I'm confronted with the task of making a C++ app scriptable by users. The app has been in development for several years with no one wasting a thought on this before. It contains all sorts of niceties like multithreading, template wizardry and multiple inheritance. As the scripting language, Python is preferred, but Lua might be accepted if it is significantly easier to implement.
Question 1
From what I have learned so far, there are broadly speaking two ways to integrate Python/Lua with C++ : "extending" and "embedding".
In this case, it looks like I need both. The scripting language need access to objects, methods and data from the app but needs to be called by the app once the user has written the script - without restarting anything.
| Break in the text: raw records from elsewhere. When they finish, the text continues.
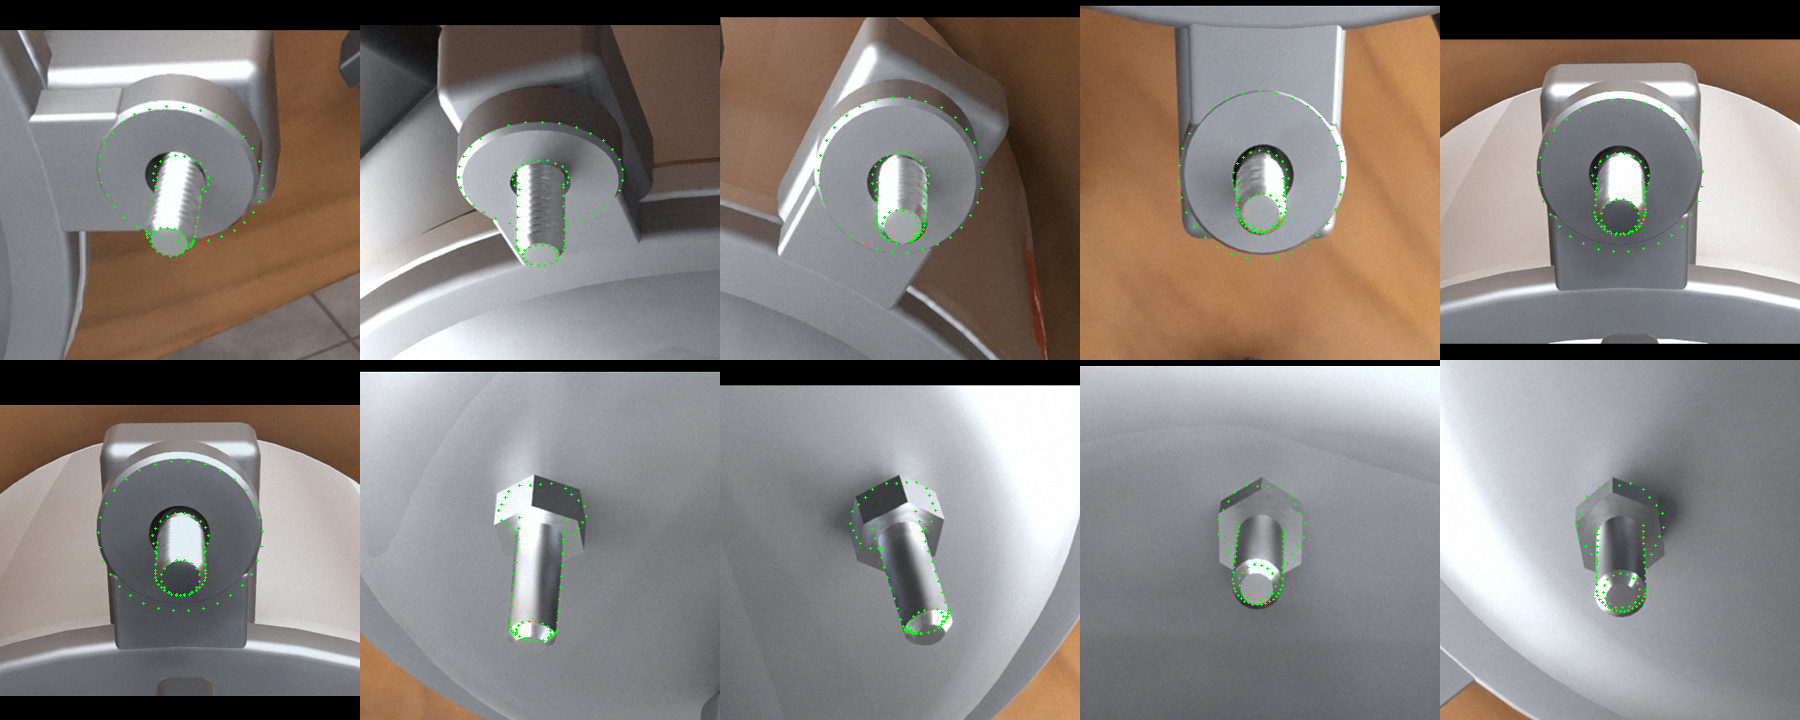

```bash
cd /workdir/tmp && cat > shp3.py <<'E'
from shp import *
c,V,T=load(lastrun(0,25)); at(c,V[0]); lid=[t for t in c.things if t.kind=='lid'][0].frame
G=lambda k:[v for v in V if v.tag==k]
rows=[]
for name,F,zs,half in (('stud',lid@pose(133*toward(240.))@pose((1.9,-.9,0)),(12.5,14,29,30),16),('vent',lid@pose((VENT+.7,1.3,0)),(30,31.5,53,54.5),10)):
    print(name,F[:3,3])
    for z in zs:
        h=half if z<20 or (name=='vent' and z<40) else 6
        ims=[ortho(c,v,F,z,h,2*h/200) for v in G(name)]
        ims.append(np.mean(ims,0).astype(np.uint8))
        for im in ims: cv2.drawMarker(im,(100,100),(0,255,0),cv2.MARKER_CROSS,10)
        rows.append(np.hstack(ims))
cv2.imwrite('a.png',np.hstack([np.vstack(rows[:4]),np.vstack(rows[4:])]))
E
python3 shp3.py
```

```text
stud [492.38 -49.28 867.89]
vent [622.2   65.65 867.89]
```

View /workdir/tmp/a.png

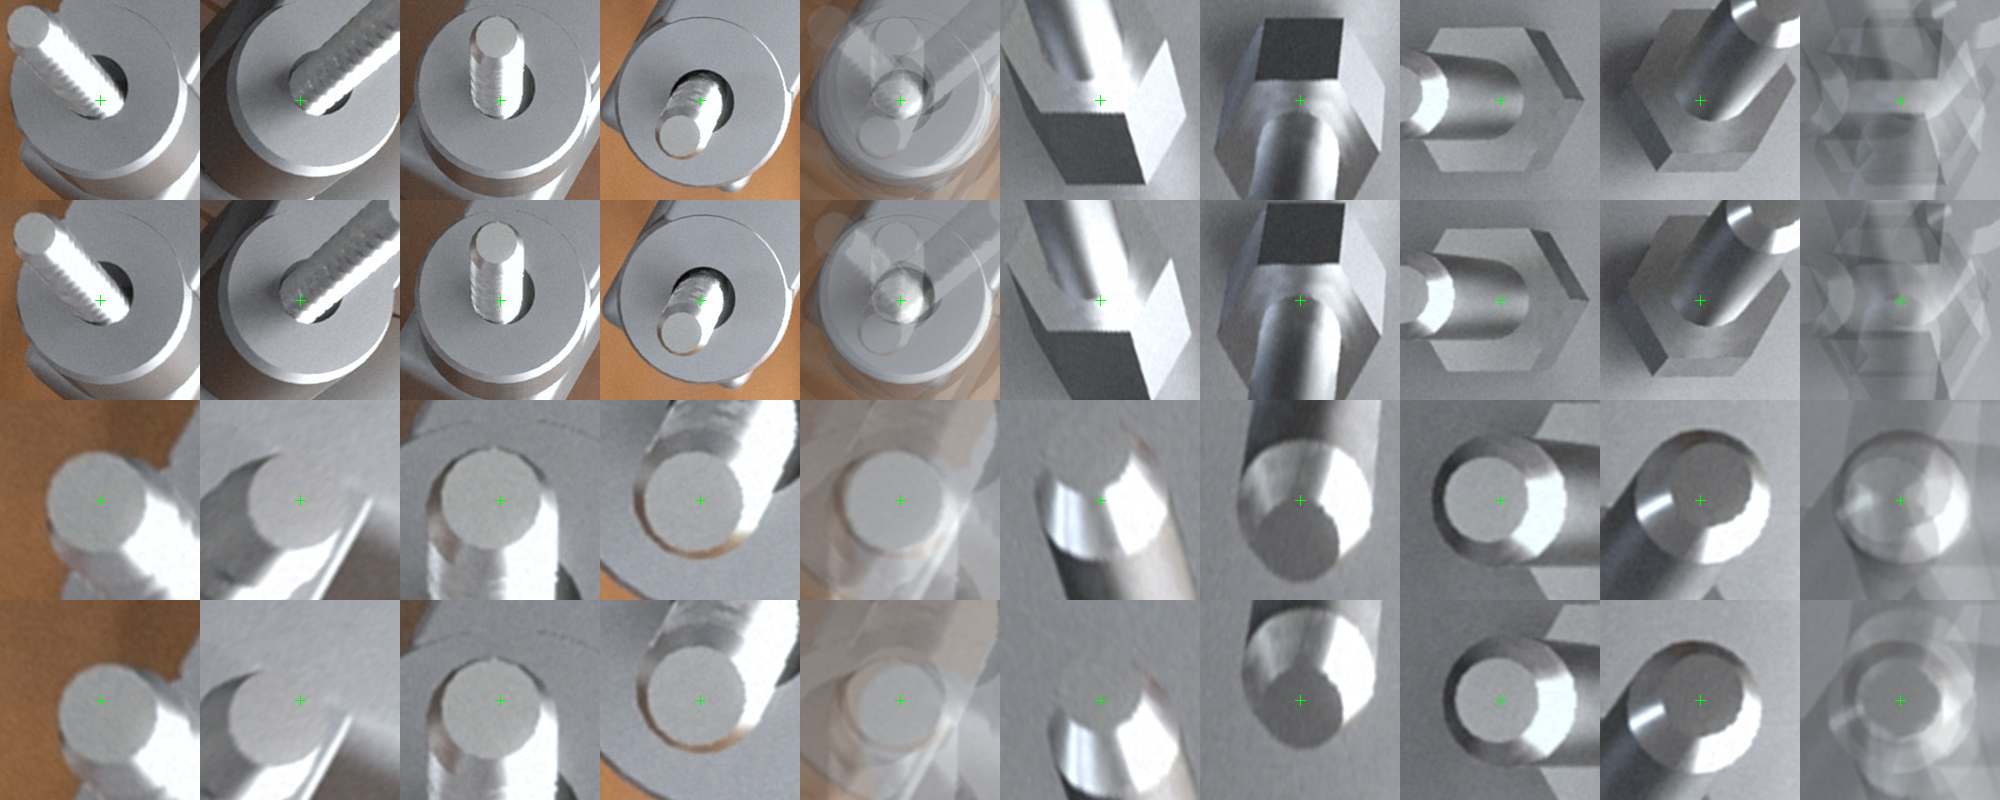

How is this usually done in the real world?
Question 2
There seems to be a bewildering array of of manual solutions and binding generators out there, all of them less than perfect.
- swig, pyste, Py++, ctypes, Boost.Python sip, PyCXX, pybindgen, robin, (Cython/Pyrex, Weave)
- CppLua, Diluculum, Luabind, Luabridge, LuaCpp, Luna/LunaWrapper, MLuaBind, MultiScript, OOLua, SLB, Sweet Lua, lux (this list from the lua wiki)
- CPB, tolua, tolua++, toLuaxx, luna and again swig
Most commments on these found on the web are a little out of date. For example, swig is said to be difficult in non-trivial cases and to generate incomprehensible code. OTOH, it has recently gone to v2.0.
Some of the above use pygccxml to let gcc analyze the C++ code and then genarate the binding. I find this idea appealing, as gcc probably understands the code better than i do :-). Does this work well?
Testing them all might easily cost me half of the time allocated for the whole project.
So, which ones do you recommend?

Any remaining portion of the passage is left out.